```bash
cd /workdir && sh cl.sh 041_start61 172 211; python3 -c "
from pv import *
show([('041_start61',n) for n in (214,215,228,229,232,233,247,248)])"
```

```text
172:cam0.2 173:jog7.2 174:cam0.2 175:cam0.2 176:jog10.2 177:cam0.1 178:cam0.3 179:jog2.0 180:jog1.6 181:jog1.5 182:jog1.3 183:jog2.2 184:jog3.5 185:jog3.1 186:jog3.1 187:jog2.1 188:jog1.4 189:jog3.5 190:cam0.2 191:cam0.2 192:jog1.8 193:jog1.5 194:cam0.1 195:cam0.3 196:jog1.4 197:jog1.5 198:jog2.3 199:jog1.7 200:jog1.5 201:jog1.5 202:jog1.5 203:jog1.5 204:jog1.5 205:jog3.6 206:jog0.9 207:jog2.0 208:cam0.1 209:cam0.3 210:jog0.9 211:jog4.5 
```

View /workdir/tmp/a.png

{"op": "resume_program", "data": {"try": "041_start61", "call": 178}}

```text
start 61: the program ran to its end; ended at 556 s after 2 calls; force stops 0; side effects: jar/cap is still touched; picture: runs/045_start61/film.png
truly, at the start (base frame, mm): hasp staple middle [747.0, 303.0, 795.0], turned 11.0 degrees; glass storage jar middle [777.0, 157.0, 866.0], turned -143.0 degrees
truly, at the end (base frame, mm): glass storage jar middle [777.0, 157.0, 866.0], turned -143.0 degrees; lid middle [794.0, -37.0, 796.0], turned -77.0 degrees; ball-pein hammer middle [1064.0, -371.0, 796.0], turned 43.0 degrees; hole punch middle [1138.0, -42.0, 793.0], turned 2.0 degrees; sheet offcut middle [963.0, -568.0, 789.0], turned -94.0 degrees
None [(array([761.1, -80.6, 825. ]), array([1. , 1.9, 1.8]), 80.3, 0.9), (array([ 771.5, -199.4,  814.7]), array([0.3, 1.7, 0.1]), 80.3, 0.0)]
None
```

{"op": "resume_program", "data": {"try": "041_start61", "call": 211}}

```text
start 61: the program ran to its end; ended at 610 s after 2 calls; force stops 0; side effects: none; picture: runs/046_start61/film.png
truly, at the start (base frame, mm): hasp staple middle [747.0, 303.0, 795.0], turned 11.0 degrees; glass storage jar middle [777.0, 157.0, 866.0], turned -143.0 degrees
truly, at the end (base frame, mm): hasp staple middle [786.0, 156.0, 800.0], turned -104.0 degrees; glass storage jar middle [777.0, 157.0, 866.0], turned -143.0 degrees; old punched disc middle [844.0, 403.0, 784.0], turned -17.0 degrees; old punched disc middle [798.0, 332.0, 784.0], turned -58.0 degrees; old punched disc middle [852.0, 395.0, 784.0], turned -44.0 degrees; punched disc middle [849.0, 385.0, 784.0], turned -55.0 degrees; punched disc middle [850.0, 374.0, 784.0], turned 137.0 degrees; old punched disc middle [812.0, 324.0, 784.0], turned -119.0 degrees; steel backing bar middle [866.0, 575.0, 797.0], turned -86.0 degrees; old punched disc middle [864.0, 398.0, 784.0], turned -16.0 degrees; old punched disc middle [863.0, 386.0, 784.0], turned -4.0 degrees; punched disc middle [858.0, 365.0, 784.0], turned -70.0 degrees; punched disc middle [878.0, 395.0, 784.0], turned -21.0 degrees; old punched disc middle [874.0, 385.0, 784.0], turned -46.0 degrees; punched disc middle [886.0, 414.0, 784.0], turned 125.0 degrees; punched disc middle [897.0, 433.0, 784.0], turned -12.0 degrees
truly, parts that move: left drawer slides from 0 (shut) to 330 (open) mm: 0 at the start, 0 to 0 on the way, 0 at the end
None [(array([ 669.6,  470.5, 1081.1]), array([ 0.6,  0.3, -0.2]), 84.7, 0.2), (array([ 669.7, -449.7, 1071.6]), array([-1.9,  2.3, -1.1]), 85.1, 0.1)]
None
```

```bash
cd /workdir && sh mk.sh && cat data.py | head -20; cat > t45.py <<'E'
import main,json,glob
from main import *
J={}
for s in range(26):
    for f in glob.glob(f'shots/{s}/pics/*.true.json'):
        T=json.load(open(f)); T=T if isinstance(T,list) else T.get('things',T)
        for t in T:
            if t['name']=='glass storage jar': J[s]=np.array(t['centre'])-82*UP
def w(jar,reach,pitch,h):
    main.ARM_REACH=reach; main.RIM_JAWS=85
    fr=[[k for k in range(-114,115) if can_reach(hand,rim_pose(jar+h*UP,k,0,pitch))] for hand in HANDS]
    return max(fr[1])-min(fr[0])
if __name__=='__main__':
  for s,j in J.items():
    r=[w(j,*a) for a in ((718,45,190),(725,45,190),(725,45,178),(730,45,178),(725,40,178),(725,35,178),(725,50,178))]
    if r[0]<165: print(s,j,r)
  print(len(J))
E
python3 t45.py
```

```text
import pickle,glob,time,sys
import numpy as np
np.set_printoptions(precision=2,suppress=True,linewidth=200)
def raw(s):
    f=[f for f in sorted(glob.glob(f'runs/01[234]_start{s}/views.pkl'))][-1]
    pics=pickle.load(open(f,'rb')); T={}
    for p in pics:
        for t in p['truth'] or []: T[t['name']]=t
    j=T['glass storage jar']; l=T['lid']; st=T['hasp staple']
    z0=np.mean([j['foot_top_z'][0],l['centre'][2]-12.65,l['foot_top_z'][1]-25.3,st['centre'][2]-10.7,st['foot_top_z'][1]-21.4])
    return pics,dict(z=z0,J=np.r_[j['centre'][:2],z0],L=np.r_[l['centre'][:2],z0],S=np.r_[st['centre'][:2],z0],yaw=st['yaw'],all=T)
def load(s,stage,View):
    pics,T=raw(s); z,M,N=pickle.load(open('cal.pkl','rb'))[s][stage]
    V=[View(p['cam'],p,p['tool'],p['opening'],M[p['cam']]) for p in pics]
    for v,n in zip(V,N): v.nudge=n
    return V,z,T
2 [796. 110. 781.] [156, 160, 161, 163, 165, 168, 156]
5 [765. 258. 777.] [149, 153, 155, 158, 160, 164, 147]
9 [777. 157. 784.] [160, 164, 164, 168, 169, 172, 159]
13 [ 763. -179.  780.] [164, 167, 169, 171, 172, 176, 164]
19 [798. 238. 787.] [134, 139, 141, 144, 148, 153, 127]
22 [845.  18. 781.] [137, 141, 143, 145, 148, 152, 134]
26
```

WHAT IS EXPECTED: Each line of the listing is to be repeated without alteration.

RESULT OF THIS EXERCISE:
```bash
cd /workdir && sh cl.sh 041_start61 172 211; python3 -c "
from pv import *
show([('041_start61',n) for n in (214,215,228,229,232,233,247,248)])"
```

```text
172:cam0.2 173:jog7.2 174:cam0.2 175:cam0.2 176:jog10.2 177:cam0.1 178:cam0.3 179:jog2.0 180:jog1.6 181:jog1.5 182:jog1.3 183:jog2.2 184:jog3.5 185:jog3.1 186:jog3.1 187:jog2.1 188:jog1.4 189:jog3.5 190:cam0.2 191:cam0.2 192:jog1.8 193:jog1.5 194:cam0.1 195:cam0.3 196:jog1.4 197:jog1.5 198:jog2.3 199:jog1.7 200:jog1.5 201:jog1.5 202:jog1.5 203:jog1.5 204:jog1.5 205:jog3.6 206:jog0.9 207:jog2.0 208:cam0.1 209:cam0.3 210:jog0.9 211:jog4.5 
```

View /workdir/tmp/a.png

{"op": "resume_program", "data": {"try": "041_start61", "call": 178}}

```text
start 61: the program ran to its end; ended at 556 s after 2 calls; force stops 0; side effects: jar/cap is still touched; picture: runs/045_start61/film.png
truly, at the start (base frame, mm): hasp staple middle [747.0, 303.0, 795.0], turned 11.0 degrees; glass storage jar middle [777.0, 157.0, 866.0], turned -143.0 degrees
truly, at the end (base frame, mm): glass storage jar middle [777.0, 157.0, 866.0], turned -143.0 degrees; lid middle [794.0, -37.0, 796.0], turned -77.0 degrees; ball-pein hammer middle [1064.0, -371.0, 796.0], turned 43.0 degrees; hole punch middle [1138.0, -42.0, 793.0], turned 2.0 degrees; sheet offcut middle [963.0, -568.0, 789.0], turned -94.0 degrees
None [(array([761.1, -80.6, 825. ]), array([1. , 1.9, 1.8]), 80.3, 0.9), (array([ 771.5, -199.4,  814.7]), array([0.3, 1.7, 0.1]), 80.3, 0.0)]
None
```

{"op": "resume_program", "data": {"try": "041_start61", "call": 211}}

```text
start 61: the program ran to its end; ended at 610 s after 2 calls; force stops 0; side effects: none; picture: runs/046_start61/film.png
truly, at the start (base frame, mm): hasp staple middle [747.0, 303.0, 795.0], turned 11.0 degrees; glass storage jar middle [777.0, 157.0, 866.0], turned -143.0 degrees
truly, at the end (base frame, mm): hasp staple middle [786.0, 156.0, 800.0], turned -104.0 degrees; glass storage jar middle [777.0, 157.0, 866.0], turned -143.0 degrees; old punched disc middle [844.0, 403.0, 784.0], turned -17.0 degrees; old punched disc middle [798.0, 332.0, 784.0], turned -58.0 degrees; old punched disc middle [852.0, 395.0, 784.0], turned -44.0 degrees; punched disc middle [849.0, 385.0, 784.0], turned -55.0 degrees; punched disc middle [850.0, 374.0, 784.0], turned 137.0 degrees; old punched disc middle [812.0, 324.0, 784.0], turned -119.0 degrees; steel backing bar middle [866.0, 575.0, 797.0], turned -86.0 degrees; old punched disc middle [864.0, 398.0, 784.0], turned -16.0 degrees; old punched disc middle [863.0, 386.0, 784.0], turned -4.0 degrees; punched disc middle [858.0, 365.0, 784.0], turned -70.0 degrees; punched disc middle [878.0, 395.0, 784.0], turned -21.0 degrees; old punched disc middle [874.0, 385.0, 784.0], turned -46.0 degrees; punched disc middle [886.0, 414.0, 784.0], turned 125.0 degrees; punched disc middle [897.0, 433.0, 784.0], turned -12.0 degrees
truly, parts that move: left drawer slides from 0 (shut) to 330 (open) mm: 0 at the start, 0 to 0 on the way, 0 at the end
None [(array([ 669.6,  470.5, 1081.1]), array([ 0.6,  0.3, -0.2]), 84.7, 0.2), (array([ 669.7, -449.7, 1071.6]), array([-1.9,  2.3, -1.1]), 85.1, 0.1)]
None
```

```bash
cd /workdir && sh mk.sh && cat data.py | head -20; cat > t45.py <<'E'
import main,json,glob
from main import *
J={}
for s in range(26):
    for f in glob.glob(f'shots/{s}/pics/*.true.json'):
        T=json.load(open(f)); T=T if isinstance(T,list) else T.get('things',T)
        for t in T:
            if t['name']=='glass storage jar': J[s]=np.array(t['centre'])-82*UP
def w(jar,reach,pitch,h):
    main.ARM_REACH=reach; main.RIM_JAWS=85
    fr=[[k for k in range(-114,115) if can_reach(hand,rim_pose(jar+h*UP,k,0,pitch))] for hand in HANDS]
    return max(fr[1])-min(fr[0])
if __name__=='__main__':
  for s,j in J.items():
    r=[w(j,*a) for a in ((718,45,190),(725,45,190),(725,45,178),(730,45,178),(725,40,178),(725,35,178),(725,50,178))]
    if r[0]<165: print(s,j,r)
  print(len(J))
E
python3 t45.py
```

```text
import pickle,glob,time,sys
import numpy as np
np.set_printoptions(precision=2,suppress=True,linewidth=200)
def raw(s):
    f=[f for f in sorted(glob.glob(f'runs/01[234]_start{s}/views.pkl'))][-1]
    pics=pickle.load(open(f,'rb')); T={}
    for p in pics:
        for t in p['truth'] or []: T[t['name']]=t
    j=T['glass storage jar']; l=T['lid']; st=T['hasp staple']
    z0=np.mean([j['foot_top_z'][0],l['centre'][2]-12.65,l['foot_top_z'][1]-25.3,st['centre'][2]-10.7,st['foot_top_z'][1]-21.4])
    return pics,dict(z=z0,J=np.r_[j['centre'][:2],z0],L=np.r_[l['centre'][:2],z0],S=np.r_[st['centre'][:2],z0],yaw=st['yaw'],all=T)
def load(s,stage,View):
    pics,T=raw(s); z,M,N=pickle.load(open('cal.pkl','rb'))[s][stage]
    V=[View(p['cam'],p,p['tool'],p['opening'],M[p['cam']]) for p in pics]
    for v,n in zip(V,N): v.nudge=n
    return V,z,T
2 [796. 110. 781.] [156, 160, 161, 163, 165, 168, 156]
5 [765. 258. 777.] [149, 153, 155, 158, 160, 164, 147]
9 [777. 157. 784.] [160, 164, 164, 168, 169, 172, 159]
13 [ 763. -179.  780.] [164, 167, 169, 171, 172, 176, 164]
19 [798. 238. 787.] [134, 139, 141, 144, 148, 153, 127]
22 [845.  18. 781.] [137, 141, 143, 145, 148, 152, 134]
26
```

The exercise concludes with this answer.